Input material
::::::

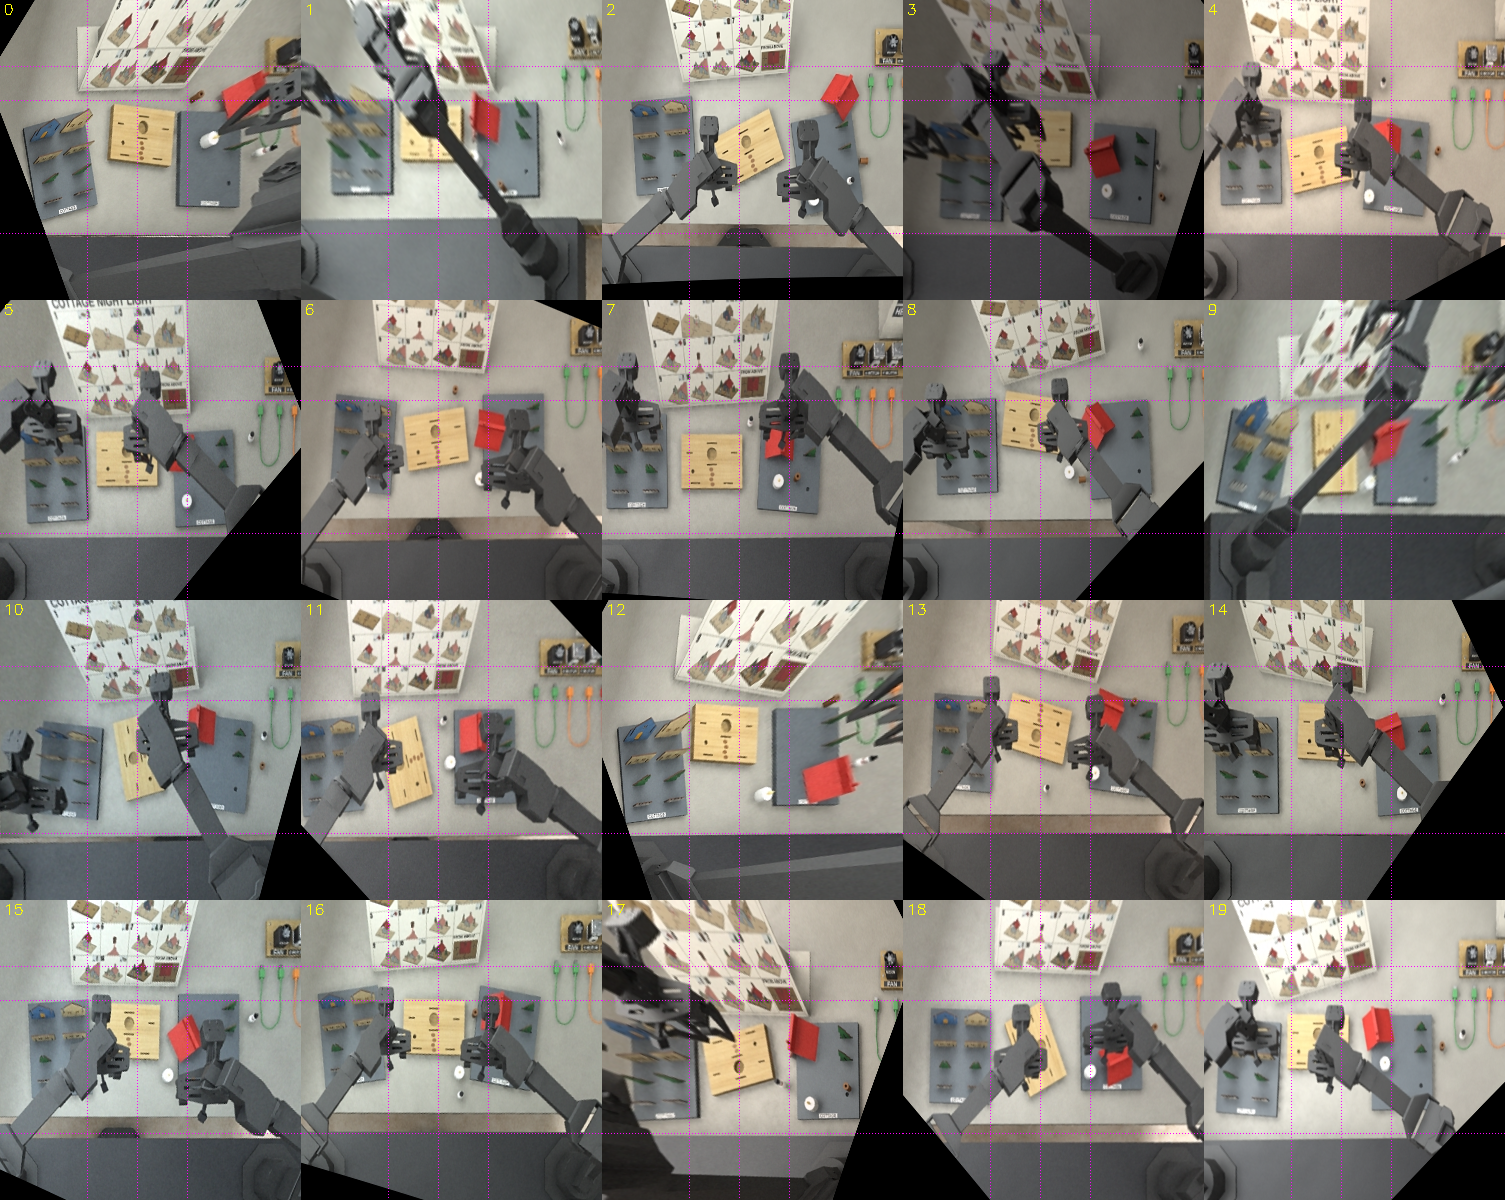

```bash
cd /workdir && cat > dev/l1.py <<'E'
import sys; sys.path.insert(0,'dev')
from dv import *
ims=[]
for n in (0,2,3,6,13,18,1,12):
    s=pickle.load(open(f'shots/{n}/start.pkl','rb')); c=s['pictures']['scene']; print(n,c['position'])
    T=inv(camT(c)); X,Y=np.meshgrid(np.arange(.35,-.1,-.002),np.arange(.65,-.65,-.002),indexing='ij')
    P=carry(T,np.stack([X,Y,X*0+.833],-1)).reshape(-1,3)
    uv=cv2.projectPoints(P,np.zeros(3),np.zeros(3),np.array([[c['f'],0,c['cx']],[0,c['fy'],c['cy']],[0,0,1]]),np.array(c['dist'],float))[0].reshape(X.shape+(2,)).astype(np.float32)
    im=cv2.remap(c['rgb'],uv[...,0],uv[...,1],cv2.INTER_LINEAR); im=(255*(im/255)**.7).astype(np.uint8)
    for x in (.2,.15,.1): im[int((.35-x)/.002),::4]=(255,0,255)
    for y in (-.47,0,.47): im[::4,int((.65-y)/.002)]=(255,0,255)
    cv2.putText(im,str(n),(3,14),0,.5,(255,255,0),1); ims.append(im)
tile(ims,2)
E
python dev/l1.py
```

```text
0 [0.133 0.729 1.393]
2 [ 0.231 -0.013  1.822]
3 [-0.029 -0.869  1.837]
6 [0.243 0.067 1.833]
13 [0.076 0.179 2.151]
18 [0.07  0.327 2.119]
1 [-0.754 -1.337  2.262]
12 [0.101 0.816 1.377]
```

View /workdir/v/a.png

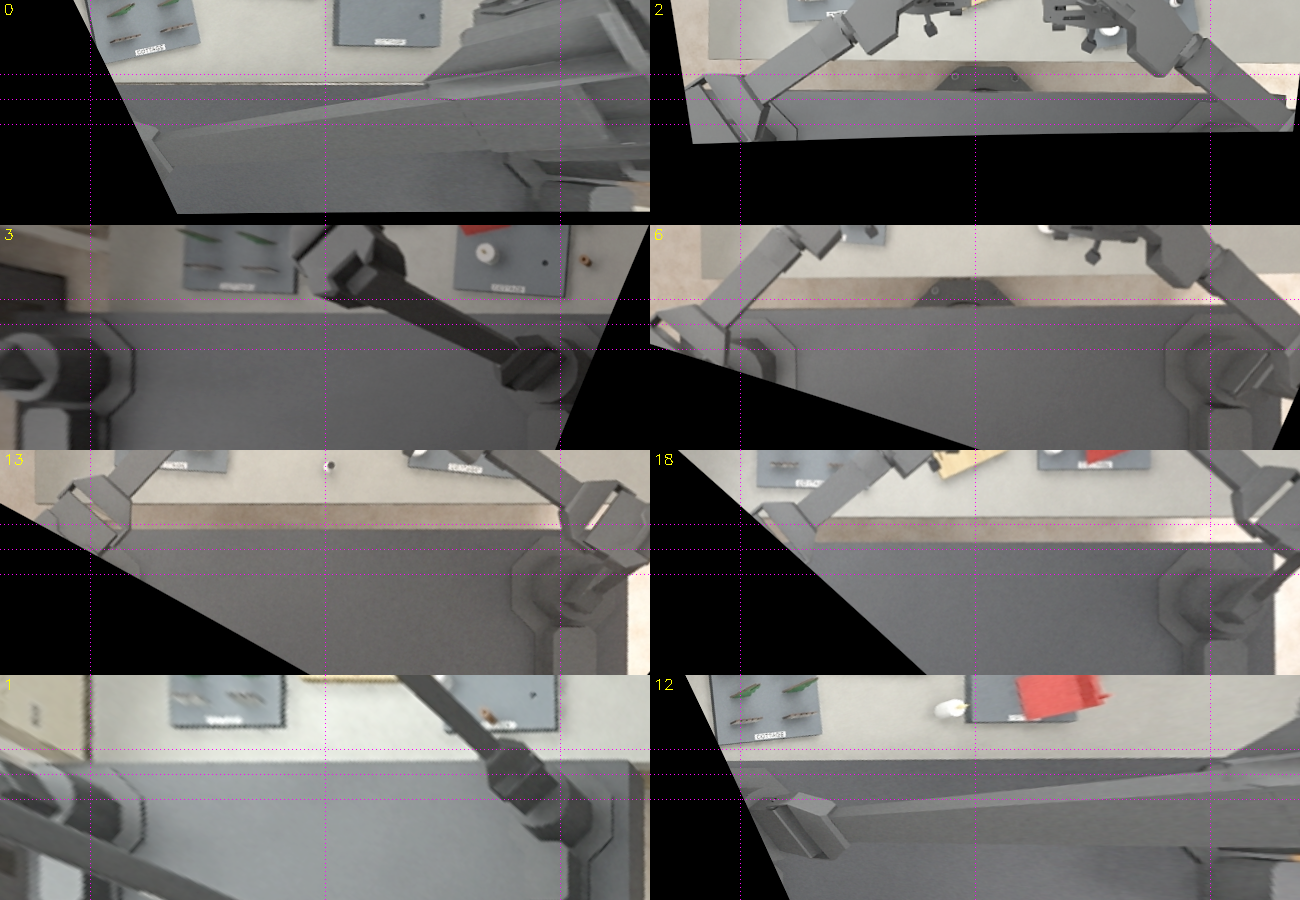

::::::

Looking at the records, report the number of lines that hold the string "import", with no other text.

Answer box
2